Mas acho que é um processo que ocorre de forma tão gradual quanto o desamor: não há um momento exato em que algo assim acontece, embora haja um momento revelador no qual se percebe que as coisas mudaram. Fala-se muito em gentrificação, mas há uma palavra que descreve um processo reverso, algo como “desgentrificação”, para dar conta do processo que afetou estes quarteirões pelos quais estou caminhando agora, enquanto penso em tudo isso?

Planos de revitalização

Desde que a vida voltou ao normal depois do choque provocado pelo coronavírus, a administração da cidade de Buenos Aires se esforçou com bastante afinco para resgatar o centro do esquecimento. Eles têm um plano. Um plano que inclui ações artísticas e econômicas, e que consiste em promover a compra de casas e a conversão de antigos escritórios em residências. O objetivo é transformar esta área esquecida em um bairro residencial, repovoá-la. O centro tem tudo para isso: boa conectividade (estações de metrô e avenidas), prédios construídos à moda antiga, muito mais bonitos que os modernos, e a proximidade com o rio.

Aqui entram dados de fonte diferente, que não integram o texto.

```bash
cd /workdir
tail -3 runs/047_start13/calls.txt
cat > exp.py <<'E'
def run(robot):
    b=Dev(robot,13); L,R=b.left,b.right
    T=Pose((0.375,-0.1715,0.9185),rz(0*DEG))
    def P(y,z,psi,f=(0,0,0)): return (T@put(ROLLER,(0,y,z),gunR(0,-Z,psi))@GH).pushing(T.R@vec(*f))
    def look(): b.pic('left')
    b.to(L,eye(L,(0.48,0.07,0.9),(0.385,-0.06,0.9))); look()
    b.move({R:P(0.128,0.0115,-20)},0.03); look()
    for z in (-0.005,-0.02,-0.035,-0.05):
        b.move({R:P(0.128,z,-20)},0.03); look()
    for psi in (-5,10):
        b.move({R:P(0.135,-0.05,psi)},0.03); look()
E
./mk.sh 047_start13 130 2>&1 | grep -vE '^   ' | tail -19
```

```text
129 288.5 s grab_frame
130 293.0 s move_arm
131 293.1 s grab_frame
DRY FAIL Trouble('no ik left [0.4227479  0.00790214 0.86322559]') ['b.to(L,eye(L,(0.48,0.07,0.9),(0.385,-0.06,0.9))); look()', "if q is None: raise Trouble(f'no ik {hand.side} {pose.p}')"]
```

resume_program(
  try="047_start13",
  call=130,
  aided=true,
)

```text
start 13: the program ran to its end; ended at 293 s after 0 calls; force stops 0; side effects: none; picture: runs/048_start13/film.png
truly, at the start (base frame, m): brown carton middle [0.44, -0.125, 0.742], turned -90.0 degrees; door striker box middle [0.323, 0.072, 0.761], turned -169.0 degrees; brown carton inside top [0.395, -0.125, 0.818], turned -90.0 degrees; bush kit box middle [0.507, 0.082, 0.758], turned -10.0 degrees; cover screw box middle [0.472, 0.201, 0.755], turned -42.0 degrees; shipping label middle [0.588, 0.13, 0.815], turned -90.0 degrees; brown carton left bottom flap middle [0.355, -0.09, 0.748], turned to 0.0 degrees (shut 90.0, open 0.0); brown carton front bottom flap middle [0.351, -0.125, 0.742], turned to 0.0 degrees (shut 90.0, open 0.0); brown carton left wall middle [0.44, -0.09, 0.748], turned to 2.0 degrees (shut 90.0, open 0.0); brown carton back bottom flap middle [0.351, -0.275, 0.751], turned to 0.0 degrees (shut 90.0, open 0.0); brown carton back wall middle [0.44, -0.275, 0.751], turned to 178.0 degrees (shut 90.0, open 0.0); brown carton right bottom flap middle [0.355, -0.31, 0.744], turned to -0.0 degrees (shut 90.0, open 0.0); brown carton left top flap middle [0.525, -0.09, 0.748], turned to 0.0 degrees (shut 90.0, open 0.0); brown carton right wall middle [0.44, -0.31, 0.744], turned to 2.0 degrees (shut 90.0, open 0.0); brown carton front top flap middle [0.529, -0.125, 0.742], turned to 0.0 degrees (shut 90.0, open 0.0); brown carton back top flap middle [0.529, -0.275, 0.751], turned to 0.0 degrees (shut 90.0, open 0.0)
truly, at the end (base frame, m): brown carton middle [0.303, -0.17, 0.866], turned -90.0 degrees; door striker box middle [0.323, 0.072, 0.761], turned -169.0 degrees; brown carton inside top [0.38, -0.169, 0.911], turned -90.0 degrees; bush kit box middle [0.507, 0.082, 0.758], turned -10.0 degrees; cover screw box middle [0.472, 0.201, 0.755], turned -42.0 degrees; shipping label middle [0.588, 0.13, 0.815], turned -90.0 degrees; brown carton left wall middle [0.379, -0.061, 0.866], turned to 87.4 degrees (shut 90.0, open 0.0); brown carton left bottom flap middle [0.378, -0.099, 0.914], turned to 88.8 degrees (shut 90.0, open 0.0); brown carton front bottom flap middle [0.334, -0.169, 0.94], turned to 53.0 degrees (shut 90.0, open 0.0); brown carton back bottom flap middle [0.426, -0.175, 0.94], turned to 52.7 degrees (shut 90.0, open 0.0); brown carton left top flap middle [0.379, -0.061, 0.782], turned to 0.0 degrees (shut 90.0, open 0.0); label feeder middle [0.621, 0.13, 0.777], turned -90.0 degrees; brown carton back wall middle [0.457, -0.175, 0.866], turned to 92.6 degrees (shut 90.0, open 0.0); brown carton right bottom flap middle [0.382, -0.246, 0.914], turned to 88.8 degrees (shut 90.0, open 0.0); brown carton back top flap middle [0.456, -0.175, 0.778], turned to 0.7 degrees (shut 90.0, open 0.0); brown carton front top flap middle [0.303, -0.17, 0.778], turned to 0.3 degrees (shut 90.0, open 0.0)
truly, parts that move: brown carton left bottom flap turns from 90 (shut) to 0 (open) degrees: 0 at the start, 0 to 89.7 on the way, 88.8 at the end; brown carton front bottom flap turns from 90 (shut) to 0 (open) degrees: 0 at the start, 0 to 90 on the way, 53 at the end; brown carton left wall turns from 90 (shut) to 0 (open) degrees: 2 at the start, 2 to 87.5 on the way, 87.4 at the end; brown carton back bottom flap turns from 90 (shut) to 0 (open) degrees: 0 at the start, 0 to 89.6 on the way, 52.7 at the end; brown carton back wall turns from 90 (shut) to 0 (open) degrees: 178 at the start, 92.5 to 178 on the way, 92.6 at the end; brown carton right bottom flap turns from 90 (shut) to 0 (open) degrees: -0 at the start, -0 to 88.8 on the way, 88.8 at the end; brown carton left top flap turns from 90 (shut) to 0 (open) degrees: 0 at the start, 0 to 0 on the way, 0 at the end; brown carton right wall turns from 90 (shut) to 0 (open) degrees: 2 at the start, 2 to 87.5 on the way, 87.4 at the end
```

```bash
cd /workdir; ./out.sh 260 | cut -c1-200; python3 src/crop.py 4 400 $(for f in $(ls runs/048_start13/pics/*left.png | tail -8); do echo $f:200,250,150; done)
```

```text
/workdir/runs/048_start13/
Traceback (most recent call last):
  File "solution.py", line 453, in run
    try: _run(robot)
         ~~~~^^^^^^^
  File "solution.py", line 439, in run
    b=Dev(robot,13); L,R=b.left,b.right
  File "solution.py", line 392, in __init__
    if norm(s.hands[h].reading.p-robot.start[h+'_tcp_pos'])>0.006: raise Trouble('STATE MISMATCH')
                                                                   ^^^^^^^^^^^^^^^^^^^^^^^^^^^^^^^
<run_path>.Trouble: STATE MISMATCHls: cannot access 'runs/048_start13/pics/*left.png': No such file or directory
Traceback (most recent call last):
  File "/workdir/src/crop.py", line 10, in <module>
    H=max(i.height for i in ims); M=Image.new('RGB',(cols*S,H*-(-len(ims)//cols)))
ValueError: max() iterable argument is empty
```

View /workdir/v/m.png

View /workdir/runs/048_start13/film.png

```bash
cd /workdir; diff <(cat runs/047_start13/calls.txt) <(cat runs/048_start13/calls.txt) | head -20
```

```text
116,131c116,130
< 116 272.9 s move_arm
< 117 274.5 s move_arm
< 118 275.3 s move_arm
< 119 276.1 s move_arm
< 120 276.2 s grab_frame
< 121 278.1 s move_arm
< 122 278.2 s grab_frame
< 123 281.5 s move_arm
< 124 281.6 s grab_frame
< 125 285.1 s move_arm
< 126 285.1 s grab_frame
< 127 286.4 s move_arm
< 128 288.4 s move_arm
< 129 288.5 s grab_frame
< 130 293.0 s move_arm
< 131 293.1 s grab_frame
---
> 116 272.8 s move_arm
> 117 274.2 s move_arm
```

Será que vão conseguir, voltarei a ver um microcentro pujante alguma vez? Presumo que, para além das ações públicas necessárias, aqui pesam mais as leis do mercado que as do Estado, porque há algo que o Estado tem dificuldade em regular e com o que o mercado sabe lidar perfeitamente: o desejo humano. Só posso desejar, como boa nostálgica, que em algum momento queiramos voltar a habitar estes quarteirões, para poder caminhar por eles relembrando o passado e, ao mesmo tempo, construindo um presente.